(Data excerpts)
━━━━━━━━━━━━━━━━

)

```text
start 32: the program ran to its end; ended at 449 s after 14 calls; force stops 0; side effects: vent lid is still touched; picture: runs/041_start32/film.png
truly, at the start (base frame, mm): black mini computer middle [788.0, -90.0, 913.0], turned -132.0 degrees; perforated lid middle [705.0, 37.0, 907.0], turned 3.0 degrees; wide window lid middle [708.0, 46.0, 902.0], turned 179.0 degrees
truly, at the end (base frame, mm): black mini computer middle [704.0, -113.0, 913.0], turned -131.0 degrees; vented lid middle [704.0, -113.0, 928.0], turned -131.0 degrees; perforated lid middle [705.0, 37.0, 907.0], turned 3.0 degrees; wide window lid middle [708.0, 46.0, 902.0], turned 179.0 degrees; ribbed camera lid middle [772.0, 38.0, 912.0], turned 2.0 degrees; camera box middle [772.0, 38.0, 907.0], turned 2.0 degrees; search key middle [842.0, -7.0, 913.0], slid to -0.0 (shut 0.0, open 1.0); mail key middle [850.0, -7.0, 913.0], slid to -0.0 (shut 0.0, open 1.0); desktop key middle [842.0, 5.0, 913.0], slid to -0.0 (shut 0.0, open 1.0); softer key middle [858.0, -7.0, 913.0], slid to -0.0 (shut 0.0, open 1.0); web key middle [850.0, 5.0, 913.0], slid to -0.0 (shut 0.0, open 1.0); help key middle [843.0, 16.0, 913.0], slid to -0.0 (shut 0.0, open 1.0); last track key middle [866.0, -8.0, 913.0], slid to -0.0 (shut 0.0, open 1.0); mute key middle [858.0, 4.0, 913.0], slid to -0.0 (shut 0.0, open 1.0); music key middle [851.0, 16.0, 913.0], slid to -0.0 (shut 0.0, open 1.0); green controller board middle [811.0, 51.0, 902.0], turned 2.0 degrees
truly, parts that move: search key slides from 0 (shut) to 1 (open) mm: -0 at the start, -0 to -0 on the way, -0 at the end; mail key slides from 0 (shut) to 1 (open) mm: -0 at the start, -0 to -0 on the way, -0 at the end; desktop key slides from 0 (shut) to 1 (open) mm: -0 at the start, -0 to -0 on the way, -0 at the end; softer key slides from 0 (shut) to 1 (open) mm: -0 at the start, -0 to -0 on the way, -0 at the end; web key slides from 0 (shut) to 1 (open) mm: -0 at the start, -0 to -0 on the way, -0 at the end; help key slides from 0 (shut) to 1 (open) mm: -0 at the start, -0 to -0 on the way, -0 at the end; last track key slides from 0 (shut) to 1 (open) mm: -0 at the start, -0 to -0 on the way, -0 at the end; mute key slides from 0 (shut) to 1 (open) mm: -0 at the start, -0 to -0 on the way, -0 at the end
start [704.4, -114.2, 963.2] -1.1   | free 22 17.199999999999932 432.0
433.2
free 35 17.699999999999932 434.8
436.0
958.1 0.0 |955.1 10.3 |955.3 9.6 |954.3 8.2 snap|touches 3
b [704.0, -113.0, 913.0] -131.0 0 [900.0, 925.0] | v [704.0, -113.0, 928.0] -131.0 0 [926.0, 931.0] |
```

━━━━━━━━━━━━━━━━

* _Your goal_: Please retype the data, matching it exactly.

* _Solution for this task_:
)

```text
start 32: the program ran to its end; ended at 449 s after 14 calls; force stops 0; side effects: vent lid is still touched; picture: runs/041_start32/film.png
truly, at the start (base frame, mm): black mini computer middle [788.0, -90.0, 913.0], turned -132.0 degrees; perforated lid middle [705.0, 37.0, 907.0], turned 3.0 degrees; wide window lid middle [708.0, 46.0, 902.0], turned 179.0 degrees
truly, at the end (base frame, mm): black mini computer middle [704.0, -113.0, 913.0], turned -131.0 degrees; vented lid middle [704.0, -113.0, 928.0], turned -131.0 degrees; perforated lid middle [705.0, 37.0, 907.0], turned 3.0 degrees; wide window lid middle [708.0, 46.0, 902.0], turned 179.0 degrees; ribbed camera lid middle [772.0, 38.0, 912.0], turned 2.0 degrees; camera box middle [772.0, 38.0, 907.0], turned 2.0 degrees; search key middle [842.0, -7.0, 913.0], slid to -0.0 (shut 0.0, open 1.0); mail key middle [850.0, -7.0, 913.0], slid to -0.0 (shut 0.0, open 1.0); desktop key middle [842.0, 5.0, 913.0], slid to -0.0 (shut 0.0, open 1.0); softer key middle [858.0, -7.0, 913.0], slid to -0.0 (shut 0.0, open 1.0); web key middle [850.0, 5.0, 913.0], slid to -0.0 (shut 0.0, open 1.0); help key middle [843.0, 16.0, 913.0], slid to -0.0 (shut 0.0, open 1.0); last track key middle [866.0, -8.0, 913.0], slid to -0.0 (shut 0.0, open 1.0); mute key middle [858.0, 4.0, 913.0], slid to -0.0 (shut 0.0, open 1.0); music key middle [851.0, 16.0, 913.0], slid to -0.0 (shut 0.0, open 1.0); green controller board middle [811.0, 51.0, 902.0], turned 2.0 degrees
truly, parts that move: search key slides from 0 (shut) to 1 (open) mm: -0 at the start, -0 to -0 on the way, -0 at the end; mail key slides from 0 (shut) to 1 (open) mm: -0 at the start, -0 to -0 on the way, -0 at the end; desktop key slides from 0 (shut) to 1 (open) mm: -0 at the start, -0 to -0 on the way, -0 at the end; softer key slides from 0 (shut) to 1 (open) mm: -0 at the start, -0 to -0 on the way, -0 at the end; web key slides from 0 (shut) to 1 (open) mm: -0 at the start, -0 to -0 on the way, -0 at the end; help key slides from 0 (shut) to 1 (open) mm: -0 at the start, -0 to -0 on the way, -0 at the end; last track key slides from 0 (shut) to 1 (open) mm: -0 at the start, -0 to -0 on the way, -0 at the end; mute key slides from 0 (shut) to 1 (open) mm: -0 at the start, -0 to -0 on the way, -0 at the end
start [704.4, -114.2, 963.2] -1.1   | free 22 17.199999999999932 432.0
433.2
free 35 17.699999999999932 434.8
436.0
958.1 0.0 |955.1 10.3 |955.3 9.6 |954.3 8.2 snap|touches 3
b [704.0, -113.0, 913.0] -131.0 0 [900.0, 925.0] | v [704.0, -113.0, 928.0] -131.0 0 [926.0, 931.0] |
```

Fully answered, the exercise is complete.